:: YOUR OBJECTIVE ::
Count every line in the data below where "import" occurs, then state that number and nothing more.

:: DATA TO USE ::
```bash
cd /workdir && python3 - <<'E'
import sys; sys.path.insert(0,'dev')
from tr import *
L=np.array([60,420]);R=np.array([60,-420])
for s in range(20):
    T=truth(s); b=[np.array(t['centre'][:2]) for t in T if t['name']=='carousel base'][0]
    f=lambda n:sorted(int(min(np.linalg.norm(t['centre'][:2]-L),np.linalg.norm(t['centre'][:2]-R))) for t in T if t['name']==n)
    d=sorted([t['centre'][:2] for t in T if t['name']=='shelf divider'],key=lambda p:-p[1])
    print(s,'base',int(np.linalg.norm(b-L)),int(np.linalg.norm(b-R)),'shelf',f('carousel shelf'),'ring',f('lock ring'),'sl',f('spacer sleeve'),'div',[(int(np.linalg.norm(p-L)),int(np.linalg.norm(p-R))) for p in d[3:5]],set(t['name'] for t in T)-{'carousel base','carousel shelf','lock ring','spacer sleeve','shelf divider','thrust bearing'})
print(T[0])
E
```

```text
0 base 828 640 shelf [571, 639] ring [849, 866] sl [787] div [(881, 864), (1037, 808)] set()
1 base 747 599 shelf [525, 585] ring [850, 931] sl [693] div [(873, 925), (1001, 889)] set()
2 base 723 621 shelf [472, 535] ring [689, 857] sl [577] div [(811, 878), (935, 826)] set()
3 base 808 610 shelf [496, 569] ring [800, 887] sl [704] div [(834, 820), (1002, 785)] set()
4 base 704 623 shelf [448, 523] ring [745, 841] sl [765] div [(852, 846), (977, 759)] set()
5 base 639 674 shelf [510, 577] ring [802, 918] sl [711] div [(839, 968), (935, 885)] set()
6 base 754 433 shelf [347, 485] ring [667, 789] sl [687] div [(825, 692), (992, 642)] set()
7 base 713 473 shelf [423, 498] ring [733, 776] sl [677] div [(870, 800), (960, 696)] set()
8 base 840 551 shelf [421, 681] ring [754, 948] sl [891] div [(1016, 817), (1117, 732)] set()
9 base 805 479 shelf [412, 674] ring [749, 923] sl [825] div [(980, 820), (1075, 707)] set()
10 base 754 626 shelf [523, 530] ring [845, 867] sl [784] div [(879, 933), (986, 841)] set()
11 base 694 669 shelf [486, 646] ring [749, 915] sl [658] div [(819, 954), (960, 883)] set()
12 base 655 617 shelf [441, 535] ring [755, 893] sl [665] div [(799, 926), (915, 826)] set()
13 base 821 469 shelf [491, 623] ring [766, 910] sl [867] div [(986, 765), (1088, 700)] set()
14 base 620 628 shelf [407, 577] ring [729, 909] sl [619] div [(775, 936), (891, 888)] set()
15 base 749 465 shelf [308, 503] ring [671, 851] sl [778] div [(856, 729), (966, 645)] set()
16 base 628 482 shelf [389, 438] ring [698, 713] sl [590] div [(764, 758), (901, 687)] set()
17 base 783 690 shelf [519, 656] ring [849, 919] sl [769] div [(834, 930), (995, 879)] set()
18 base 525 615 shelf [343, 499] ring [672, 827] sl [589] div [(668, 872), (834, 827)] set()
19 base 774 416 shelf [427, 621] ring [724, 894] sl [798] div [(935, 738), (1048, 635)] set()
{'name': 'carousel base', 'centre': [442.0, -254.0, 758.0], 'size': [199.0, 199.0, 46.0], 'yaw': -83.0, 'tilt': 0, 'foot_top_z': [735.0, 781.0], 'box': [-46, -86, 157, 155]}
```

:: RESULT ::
2